More Crude Spilled in 2013 Than Previous Four Decades Combined

by
Jacob Chamberlain, staff writer

More crude oil spilled from train accidents in 2013 alone than in the previous four decades combined—an alarming number reported by McClatchy News on Monday that points towards a drastic shift in the highly toxic, yet growing, crude oil business to rail transport.

According to data from the Pipeline and Hazardous Materials Safety Administration, in the four decades that such records have been taken between 1975 to 2012, U.S. rail spilled a combined 800,000 gallons of crude oil.

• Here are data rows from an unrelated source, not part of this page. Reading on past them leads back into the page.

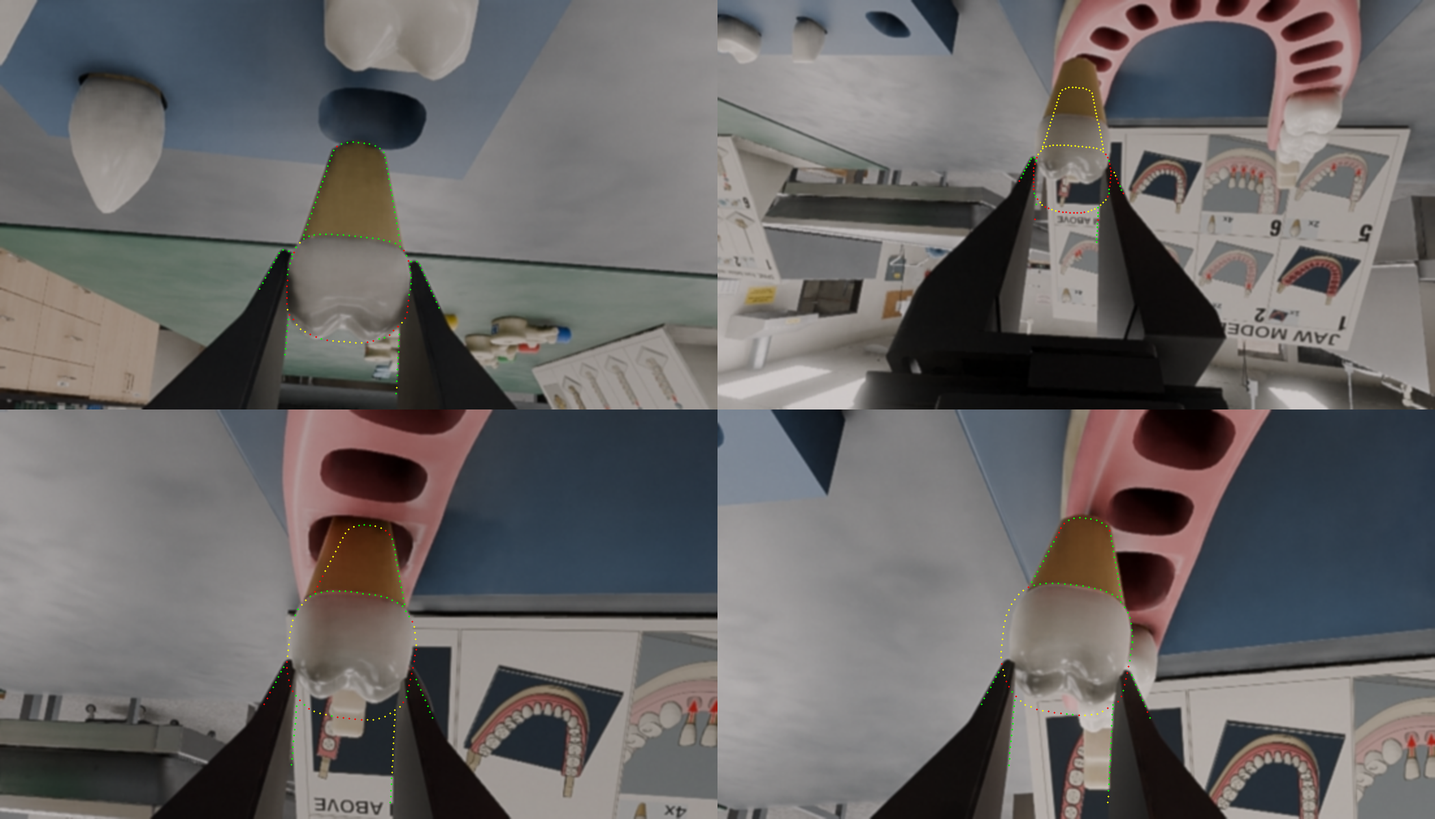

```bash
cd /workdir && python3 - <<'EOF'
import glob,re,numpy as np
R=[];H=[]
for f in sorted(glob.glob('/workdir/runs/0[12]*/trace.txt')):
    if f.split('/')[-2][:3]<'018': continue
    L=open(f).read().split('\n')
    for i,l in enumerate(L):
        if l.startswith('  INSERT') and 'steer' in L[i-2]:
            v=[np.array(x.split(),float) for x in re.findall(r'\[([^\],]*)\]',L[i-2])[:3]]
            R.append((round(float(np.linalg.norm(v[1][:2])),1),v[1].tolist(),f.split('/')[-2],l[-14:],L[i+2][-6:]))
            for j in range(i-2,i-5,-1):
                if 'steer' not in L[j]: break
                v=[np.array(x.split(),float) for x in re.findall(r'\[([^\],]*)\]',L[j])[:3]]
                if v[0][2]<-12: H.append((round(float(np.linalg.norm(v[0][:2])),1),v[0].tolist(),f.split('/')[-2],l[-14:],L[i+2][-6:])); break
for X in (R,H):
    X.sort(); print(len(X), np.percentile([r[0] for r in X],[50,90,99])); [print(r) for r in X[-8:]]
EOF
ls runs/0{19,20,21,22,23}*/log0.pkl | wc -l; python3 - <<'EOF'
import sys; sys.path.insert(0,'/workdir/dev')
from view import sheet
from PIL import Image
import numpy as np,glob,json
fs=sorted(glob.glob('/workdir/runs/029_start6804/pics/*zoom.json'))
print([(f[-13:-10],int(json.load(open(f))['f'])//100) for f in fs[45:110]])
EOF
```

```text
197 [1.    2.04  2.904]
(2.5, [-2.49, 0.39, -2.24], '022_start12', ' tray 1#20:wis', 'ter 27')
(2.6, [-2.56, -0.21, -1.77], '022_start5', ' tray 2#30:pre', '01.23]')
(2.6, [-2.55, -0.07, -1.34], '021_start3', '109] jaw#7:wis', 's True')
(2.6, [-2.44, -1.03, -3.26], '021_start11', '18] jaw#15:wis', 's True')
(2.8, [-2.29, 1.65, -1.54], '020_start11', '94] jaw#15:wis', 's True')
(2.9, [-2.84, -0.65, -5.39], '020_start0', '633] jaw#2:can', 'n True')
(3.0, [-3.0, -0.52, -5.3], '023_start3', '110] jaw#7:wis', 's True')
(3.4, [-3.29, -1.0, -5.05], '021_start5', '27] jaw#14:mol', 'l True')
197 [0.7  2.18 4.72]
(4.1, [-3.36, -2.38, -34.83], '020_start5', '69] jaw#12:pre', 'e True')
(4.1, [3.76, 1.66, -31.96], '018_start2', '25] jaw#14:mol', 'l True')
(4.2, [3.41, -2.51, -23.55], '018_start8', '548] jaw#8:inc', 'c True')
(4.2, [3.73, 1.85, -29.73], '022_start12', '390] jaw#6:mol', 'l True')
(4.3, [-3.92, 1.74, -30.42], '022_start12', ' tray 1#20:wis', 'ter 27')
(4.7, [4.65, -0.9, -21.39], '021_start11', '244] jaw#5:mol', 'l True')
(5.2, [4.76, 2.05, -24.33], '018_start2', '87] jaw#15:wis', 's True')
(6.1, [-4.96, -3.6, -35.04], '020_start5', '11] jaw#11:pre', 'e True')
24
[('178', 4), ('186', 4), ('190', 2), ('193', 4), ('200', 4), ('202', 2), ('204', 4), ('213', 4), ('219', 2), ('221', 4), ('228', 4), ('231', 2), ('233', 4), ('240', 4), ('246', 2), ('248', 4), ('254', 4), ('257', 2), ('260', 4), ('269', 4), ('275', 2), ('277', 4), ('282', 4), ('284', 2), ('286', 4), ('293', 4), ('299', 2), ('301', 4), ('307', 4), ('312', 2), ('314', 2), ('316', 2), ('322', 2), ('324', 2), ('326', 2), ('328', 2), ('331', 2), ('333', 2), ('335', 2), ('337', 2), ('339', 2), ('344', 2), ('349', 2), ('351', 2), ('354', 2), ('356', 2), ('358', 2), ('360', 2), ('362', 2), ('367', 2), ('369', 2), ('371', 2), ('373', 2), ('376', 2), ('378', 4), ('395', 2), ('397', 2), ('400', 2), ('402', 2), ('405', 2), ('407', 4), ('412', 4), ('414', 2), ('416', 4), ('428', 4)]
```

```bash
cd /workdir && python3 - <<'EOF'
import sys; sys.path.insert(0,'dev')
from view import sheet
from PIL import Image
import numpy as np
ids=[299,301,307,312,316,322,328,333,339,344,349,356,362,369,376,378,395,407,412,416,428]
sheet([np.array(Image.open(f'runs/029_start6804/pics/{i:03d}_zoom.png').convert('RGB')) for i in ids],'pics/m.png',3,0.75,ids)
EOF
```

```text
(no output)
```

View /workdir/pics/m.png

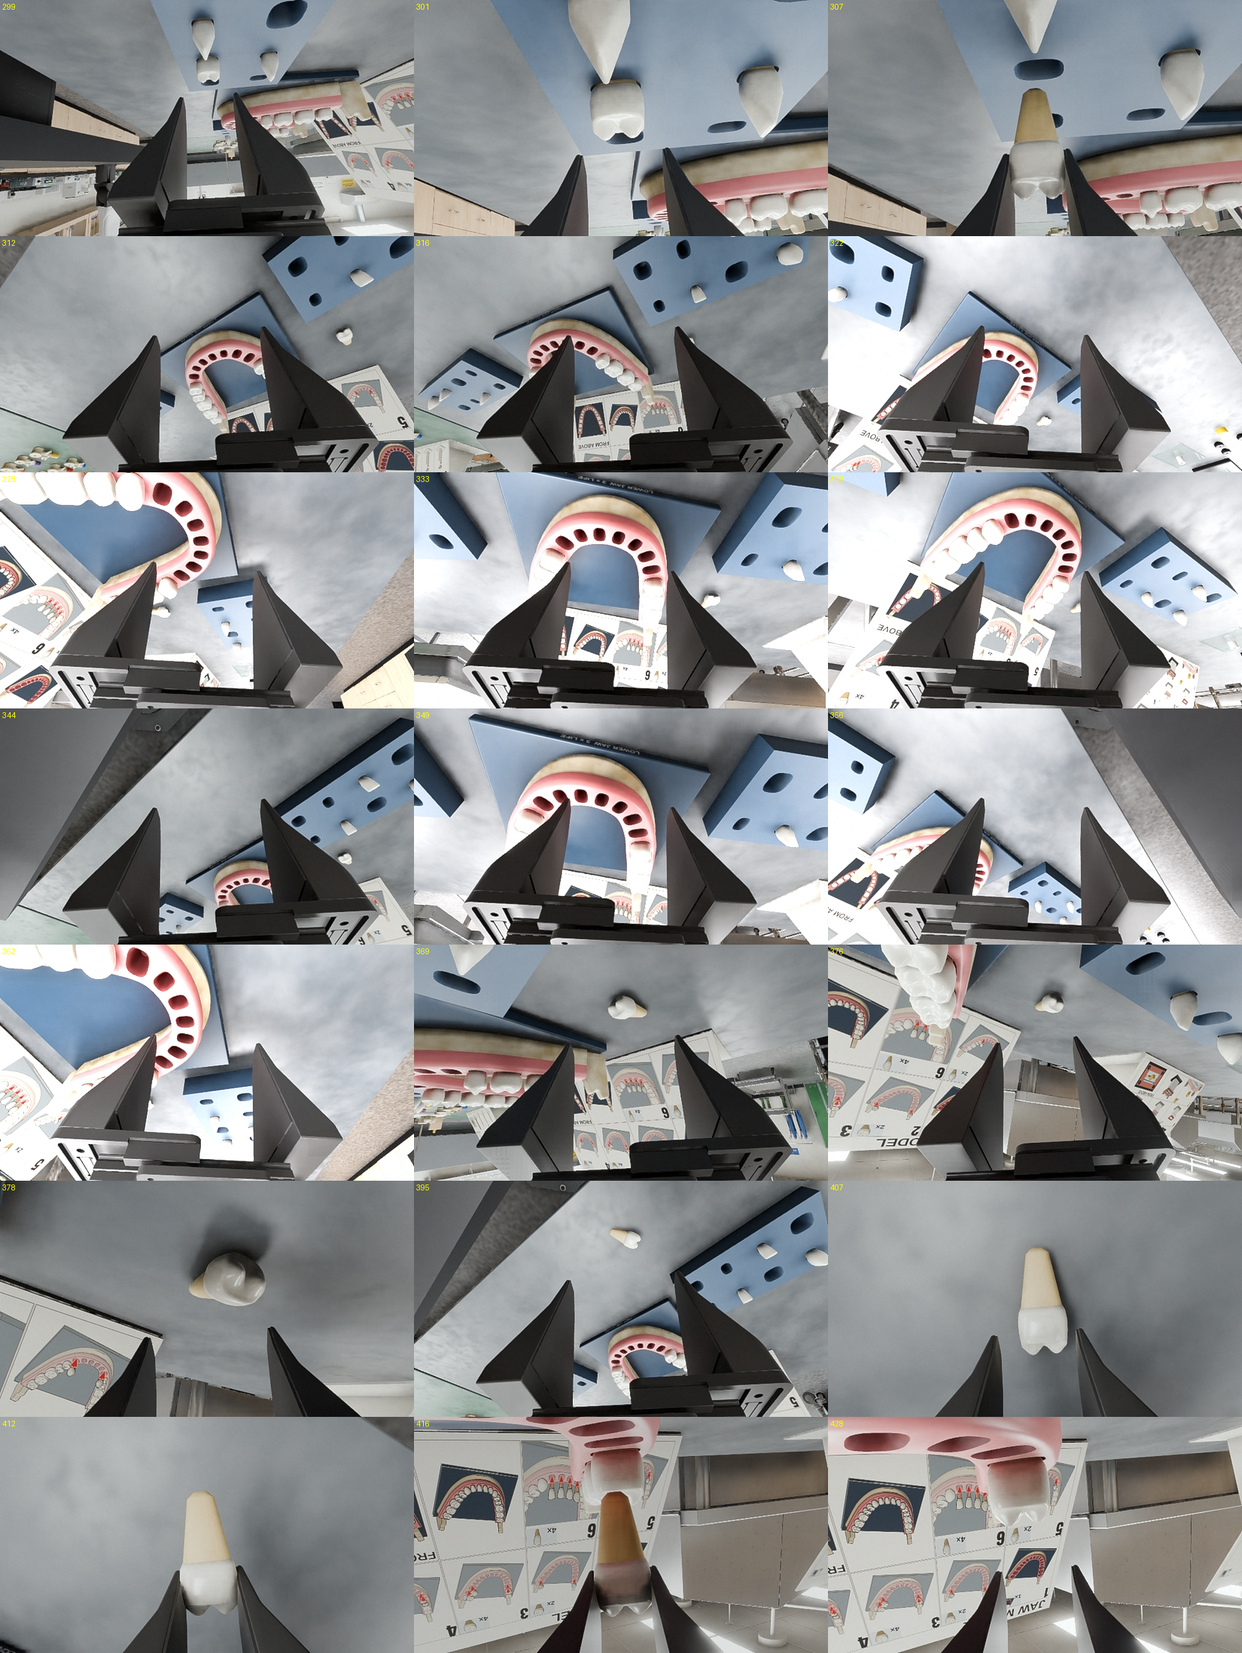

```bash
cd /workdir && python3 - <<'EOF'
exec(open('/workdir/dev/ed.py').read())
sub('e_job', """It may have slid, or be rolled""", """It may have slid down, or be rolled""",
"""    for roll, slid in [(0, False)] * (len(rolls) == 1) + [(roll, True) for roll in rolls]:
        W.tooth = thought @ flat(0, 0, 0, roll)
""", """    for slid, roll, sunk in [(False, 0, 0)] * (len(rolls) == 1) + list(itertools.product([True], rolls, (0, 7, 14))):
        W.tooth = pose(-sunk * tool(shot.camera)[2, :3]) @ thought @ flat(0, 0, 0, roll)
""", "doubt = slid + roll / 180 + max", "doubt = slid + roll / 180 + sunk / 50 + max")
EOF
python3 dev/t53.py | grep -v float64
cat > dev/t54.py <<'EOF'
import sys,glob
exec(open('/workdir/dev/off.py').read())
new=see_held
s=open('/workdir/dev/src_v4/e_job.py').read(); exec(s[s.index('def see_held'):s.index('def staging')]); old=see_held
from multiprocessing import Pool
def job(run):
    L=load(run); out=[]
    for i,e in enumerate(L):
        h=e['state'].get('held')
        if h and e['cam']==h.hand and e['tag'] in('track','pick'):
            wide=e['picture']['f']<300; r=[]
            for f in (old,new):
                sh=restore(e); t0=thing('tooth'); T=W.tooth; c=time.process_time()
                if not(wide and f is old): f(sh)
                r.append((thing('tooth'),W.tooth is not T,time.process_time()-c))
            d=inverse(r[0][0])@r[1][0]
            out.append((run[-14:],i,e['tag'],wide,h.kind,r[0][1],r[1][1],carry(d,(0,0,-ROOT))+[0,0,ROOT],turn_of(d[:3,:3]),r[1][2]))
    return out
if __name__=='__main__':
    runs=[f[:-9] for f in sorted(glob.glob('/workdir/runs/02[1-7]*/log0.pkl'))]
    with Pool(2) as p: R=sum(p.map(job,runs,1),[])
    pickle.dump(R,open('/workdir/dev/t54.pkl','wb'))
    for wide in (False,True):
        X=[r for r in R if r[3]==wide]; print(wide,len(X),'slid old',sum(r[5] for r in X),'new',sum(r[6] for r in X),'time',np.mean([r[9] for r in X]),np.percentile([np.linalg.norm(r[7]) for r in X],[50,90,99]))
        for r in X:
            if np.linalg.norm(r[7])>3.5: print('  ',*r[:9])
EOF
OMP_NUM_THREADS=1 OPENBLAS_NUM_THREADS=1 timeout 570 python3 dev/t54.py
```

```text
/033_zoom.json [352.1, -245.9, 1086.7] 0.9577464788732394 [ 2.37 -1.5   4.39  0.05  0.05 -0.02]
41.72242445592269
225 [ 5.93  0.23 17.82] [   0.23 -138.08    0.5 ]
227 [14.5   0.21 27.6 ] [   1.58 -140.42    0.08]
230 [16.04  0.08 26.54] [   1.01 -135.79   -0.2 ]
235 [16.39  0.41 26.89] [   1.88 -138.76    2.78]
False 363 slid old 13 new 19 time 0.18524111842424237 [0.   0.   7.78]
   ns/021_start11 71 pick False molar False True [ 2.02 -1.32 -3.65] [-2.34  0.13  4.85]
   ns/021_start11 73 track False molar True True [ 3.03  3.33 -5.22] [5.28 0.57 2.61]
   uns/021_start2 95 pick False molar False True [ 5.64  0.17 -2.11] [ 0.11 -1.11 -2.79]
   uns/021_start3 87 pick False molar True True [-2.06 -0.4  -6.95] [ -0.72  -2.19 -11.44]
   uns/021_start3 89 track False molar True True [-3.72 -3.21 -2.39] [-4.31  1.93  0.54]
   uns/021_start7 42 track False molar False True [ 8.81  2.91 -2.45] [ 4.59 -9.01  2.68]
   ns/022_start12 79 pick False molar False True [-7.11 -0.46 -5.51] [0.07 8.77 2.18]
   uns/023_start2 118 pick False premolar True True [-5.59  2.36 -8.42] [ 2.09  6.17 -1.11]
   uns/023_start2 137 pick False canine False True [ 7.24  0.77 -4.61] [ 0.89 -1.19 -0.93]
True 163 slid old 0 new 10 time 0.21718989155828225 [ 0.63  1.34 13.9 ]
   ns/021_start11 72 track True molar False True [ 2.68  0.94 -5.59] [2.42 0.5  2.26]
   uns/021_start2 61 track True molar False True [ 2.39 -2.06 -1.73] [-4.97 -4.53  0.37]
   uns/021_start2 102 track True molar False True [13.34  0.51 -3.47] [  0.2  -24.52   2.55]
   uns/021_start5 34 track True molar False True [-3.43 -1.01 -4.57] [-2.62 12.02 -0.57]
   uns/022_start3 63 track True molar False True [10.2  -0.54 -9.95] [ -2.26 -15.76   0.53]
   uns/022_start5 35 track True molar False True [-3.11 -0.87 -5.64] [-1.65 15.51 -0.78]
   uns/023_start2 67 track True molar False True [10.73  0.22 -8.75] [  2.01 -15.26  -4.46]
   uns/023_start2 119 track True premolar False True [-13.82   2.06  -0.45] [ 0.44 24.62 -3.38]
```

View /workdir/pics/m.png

This pales in comparison to the damage done in the 12 months of 2013, in which 1.15 million gallons of crude oil was spilled.

In total, U.S. railroads shipped 400,000 carloads of crude oil in 2013, or over 11.5 billion gallons.

"The spike underscores new concerns about the safety of such shipments as rail has become the preferred mode for oil producers amid a North American energy boom," McClatchy reports.

The report does not include, however, derailments in Canada of trains that originated in from the Bakken shale fields of North Dakota, such as one incident in Lac-Megantic, Quebec, on July 6, when a runaway train derailed and exploded, killing 47 people and spilling more than 1.5 million gallons of crude oil alone.

Also not included in the report is a derailment near Casselton, N.D. on Dec. 30 in which an estimated 400,000 gallons of crude oil were spilled and the town of Casselton was forced to evacuate.

In lieu of a recent series of these explosive train derailments originating from the Bakken shale fields, the federal government issued a warning this month saying that Bakken crude is "more flammable than traditional heavy crude oil."

In the latest in the series of crude derailments, on Monday a freight train carrying crude oil derailed on a bridge in Philadelphia, Pennsylvania. No leaks or injuries were reported in the derailment, which occurred near the Schuylkill River.